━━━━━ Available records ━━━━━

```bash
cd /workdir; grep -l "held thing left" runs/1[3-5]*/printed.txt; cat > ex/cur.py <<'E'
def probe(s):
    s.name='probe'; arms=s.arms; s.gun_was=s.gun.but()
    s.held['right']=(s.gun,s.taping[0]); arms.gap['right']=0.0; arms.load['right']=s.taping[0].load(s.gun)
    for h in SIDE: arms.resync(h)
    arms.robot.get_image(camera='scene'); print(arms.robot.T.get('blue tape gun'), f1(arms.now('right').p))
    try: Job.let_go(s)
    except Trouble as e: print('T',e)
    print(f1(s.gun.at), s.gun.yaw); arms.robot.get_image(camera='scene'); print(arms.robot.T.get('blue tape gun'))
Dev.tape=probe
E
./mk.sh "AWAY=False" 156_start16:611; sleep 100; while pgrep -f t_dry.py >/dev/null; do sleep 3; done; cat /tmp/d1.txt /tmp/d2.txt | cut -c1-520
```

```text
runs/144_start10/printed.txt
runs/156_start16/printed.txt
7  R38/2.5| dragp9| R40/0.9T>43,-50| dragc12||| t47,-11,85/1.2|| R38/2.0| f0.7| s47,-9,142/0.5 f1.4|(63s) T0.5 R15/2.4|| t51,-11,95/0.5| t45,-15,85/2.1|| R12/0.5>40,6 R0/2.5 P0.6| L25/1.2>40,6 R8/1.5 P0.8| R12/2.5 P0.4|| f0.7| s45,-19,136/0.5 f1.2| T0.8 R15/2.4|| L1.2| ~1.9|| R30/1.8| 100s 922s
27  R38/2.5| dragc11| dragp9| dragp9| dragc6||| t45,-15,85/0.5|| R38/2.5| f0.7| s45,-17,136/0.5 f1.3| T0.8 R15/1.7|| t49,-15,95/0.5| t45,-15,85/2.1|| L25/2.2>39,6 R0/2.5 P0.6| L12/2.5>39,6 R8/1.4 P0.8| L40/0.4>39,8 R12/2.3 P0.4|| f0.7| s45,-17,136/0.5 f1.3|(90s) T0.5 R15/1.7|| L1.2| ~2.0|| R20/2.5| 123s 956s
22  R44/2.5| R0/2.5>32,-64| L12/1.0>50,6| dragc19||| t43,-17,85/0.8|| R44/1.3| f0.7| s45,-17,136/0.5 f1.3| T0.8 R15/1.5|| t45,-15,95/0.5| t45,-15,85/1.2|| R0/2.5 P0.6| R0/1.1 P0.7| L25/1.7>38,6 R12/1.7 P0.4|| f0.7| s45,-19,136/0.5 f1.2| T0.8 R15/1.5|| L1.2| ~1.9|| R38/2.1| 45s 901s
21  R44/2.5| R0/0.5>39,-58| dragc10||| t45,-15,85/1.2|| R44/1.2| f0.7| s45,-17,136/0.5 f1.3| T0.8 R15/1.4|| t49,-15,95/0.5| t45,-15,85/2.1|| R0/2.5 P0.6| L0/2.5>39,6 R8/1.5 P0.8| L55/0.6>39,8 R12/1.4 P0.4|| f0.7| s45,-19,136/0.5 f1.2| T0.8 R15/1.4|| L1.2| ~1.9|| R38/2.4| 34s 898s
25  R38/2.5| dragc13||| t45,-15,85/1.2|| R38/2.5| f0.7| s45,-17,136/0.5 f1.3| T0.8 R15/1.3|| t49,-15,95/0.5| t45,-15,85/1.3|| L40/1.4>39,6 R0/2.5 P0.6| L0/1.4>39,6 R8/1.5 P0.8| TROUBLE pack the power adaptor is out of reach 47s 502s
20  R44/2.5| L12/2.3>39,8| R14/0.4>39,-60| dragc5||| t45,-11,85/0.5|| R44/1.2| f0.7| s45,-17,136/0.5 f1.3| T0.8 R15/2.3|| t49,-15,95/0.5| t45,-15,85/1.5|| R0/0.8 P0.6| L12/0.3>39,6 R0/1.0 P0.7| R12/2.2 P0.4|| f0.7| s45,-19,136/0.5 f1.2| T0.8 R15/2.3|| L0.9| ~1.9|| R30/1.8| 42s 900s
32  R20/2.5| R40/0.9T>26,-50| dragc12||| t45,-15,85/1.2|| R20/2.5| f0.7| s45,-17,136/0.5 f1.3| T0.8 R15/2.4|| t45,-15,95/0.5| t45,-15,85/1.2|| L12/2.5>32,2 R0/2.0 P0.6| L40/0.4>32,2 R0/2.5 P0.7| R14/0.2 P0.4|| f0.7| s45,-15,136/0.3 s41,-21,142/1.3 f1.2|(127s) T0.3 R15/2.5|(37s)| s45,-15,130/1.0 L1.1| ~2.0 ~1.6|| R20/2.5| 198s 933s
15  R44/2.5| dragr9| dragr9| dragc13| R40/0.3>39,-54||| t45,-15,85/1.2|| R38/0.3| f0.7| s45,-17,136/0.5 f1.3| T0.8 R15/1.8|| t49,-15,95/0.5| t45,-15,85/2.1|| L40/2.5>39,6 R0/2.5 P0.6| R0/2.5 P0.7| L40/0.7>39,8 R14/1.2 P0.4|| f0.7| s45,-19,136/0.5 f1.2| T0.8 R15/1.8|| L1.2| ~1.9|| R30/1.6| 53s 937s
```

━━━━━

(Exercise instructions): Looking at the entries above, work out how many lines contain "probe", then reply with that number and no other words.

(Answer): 3